Want to get a better understanding of what has driven the Birthers, the Tea Party and the rise in domestic hate groups since Barack Obama became president? Check out Elizabeth Theiss-Morse’s latest book, Who Counts as an American?: The Boundaries of National Identity. While not tackling those specific hot-button topics directly, the book does more to explain and bring into context the nascent formation of white minority politics in the United States — and the paranoia that comes with it — than any work out there right now.

In Who Counts as an American?, Theiss-Morse — chairwoman of UNL’s department of political science — draws on social identity theory to examine the dynamics of national loyalty and commitment. She develops a social theory of national identity and uses surveys, focus groups and experiments to explain why national identity is such a powerful force in peoples’ lives.
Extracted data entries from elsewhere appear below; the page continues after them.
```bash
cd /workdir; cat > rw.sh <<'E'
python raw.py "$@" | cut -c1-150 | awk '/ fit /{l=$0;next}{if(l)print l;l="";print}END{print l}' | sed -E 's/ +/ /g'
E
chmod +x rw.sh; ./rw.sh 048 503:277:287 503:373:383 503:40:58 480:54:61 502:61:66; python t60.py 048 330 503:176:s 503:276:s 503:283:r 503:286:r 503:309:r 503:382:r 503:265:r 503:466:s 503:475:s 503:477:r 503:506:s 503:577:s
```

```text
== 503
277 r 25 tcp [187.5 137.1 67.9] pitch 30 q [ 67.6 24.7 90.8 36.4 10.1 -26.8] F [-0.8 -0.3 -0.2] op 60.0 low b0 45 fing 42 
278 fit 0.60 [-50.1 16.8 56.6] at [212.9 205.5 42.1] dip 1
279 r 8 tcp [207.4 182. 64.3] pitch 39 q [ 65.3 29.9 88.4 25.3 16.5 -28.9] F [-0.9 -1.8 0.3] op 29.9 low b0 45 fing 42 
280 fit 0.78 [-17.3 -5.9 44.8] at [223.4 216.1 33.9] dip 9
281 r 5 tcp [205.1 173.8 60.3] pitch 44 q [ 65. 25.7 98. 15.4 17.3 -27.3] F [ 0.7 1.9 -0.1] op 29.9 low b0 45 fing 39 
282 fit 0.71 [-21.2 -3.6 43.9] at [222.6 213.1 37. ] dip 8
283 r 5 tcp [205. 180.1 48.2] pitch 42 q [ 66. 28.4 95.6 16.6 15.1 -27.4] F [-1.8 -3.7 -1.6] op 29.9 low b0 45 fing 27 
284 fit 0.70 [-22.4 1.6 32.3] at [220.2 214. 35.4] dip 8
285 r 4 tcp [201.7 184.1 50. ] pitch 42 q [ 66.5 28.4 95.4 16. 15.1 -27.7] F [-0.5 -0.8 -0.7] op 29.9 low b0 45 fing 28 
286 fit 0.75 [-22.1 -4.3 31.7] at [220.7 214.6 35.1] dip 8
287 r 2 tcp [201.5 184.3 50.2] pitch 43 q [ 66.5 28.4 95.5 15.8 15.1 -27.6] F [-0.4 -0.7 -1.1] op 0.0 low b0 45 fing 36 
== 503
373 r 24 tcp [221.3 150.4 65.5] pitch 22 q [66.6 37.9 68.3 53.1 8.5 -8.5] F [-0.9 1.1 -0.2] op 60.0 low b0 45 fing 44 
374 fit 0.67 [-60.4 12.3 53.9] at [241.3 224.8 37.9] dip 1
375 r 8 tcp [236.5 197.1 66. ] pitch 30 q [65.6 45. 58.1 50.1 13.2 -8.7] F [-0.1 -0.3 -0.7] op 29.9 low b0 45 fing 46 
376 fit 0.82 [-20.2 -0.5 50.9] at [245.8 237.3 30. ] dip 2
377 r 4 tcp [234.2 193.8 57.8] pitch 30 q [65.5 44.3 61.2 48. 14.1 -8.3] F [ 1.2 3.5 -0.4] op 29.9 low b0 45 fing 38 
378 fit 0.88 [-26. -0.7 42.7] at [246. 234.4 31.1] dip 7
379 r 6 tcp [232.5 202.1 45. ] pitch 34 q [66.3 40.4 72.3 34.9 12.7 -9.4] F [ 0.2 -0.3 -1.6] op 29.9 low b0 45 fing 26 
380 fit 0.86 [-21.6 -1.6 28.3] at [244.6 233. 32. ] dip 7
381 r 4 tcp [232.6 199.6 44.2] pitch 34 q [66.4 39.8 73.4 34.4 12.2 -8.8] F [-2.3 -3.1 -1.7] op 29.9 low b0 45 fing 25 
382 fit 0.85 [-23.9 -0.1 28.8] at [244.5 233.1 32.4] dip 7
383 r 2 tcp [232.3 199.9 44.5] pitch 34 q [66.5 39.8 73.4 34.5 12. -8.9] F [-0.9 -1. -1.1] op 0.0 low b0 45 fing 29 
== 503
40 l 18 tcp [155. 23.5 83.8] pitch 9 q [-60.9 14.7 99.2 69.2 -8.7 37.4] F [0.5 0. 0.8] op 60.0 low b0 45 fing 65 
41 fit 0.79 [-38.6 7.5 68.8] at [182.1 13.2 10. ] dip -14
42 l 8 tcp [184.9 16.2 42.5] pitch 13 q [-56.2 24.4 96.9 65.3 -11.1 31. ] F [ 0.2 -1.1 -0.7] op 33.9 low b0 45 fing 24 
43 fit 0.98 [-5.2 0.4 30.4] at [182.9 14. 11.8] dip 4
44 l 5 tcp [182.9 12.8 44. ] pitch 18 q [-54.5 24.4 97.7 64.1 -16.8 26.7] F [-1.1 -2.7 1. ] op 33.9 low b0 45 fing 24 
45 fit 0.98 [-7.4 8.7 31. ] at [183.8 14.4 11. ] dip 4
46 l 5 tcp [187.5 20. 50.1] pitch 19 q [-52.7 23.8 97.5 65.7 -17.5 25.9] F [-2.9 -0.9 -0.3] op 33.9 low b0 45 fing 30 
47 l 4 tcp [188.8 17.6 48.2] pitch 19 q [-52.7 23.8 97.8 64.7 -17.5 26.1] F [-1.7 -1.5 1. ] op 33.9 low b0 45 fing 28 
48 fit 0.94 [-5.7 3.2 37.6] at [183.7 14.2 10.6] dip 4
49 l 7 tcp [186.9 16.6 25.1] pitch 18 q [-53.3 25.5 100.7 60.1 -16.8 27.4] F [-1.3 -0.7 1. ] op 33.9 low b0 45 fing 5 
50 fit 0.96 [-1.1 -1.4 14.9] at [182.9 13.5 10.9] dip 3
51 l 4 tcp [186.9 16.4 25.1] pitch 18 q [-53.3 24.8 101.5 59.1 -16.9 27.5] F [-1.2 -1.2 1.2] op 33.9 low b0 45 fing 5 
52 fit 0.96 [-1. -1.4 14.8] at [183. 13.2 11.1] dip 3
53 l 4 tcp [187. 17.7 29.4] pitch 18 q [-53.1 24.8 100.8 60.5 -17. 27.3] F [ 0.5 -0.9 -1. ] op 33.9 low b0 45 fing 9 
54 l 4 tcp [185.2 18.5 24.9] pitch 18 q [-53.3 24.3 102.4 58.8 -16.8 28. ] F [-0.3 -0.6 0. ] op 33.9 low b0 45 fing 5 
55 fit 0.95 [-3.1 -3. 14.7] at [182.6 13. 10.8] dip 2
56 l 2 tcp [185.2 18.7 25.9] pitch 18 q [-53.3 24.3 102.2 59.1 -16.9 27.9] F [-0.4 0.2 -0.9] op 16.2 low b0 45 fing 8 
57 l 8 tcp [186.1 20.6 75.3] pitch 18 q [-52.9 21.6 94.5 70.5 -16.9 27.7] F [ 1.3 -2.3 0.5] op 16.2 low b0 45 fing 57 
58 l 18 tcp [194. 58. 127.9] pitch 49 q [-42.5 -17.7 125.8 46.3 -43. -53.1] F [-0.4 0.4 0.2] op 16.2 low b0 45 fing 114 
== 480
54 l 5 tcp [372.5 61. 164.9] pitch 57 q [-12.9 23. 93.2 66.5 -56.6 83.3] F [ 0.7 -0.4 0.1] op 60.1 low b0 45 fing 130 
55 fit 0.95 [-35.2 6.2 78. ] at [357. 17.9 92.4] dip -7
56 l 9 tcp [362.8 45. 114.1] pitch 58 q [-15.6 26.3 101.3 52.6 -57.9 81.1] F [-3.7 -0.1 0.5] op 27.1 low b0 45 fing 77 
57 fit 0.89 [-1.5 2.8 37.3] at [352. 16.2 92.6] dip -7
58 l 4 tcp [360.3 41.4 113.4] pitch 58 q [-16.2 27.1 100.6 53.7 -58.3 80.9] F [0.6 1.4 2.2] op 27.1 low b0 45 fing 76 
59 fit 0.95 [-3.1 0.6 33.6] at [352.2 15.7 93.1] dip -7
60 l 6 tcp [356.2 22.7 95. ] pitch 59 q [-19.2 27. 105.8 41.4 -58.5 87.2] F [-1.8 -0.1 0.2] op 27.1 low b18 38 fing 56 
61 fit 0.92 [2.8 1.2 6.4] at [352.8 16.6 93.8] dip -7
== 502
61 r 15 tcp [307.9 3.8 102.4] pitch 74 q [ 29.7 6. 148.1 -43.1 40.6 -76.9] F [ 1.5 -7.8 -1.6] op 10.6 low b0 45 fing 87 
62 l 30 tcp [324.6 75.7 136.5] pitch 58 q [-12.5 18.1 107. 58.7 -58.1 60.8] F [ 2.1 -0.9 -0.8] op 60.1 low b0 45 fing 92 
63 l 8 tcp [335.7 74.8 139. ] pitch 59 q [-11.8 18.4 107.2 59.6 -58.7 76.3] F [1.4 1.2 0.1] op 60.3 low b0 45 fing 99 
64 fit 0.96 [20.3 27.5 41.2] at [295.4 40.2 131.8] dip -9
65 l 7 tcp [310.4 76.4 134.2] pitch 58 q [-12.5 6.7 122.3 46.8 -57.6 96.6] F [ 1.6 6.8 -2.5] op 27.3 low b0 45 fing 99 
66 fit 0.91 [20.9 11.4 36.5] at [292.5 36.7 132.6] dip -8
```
Her results show that the mixture of group commitment and the setting of exclusive boundaries on the national group clearly affect how people behave toward their fellow Americans. Those who strongly identify with the “national group” care a great deal about it — they sincerely want to help and to be loyal to their fellow Americans. But by limiting who counts in their minds as a “real” American, those same strong identifiers place severe limits on who benefits from their generosity. Help and loyalty are offered only to “true Americans,” while others are relegated to the edges of the national group.

One stark example from the book is an experiment, conducted well before the 2008 campaigns swung into gear, that asked respondents to examine three photographs. One was of Hillary Clinton, one was of Barack Obama, and one was of British Prime Minister Tony Blair. Researchers asked their test subjects which of the three looked the most American. Obama finished a distant third behind both Clinton and Blair.

Don’t take our word for it. Who Counts just won the Robert E. Lane Award, given annually for the best published work in political psychology. She’ll be in Washington, D.C., in September to accept the award during the national meeting of the American Political Science Association. Congratulations, Beth!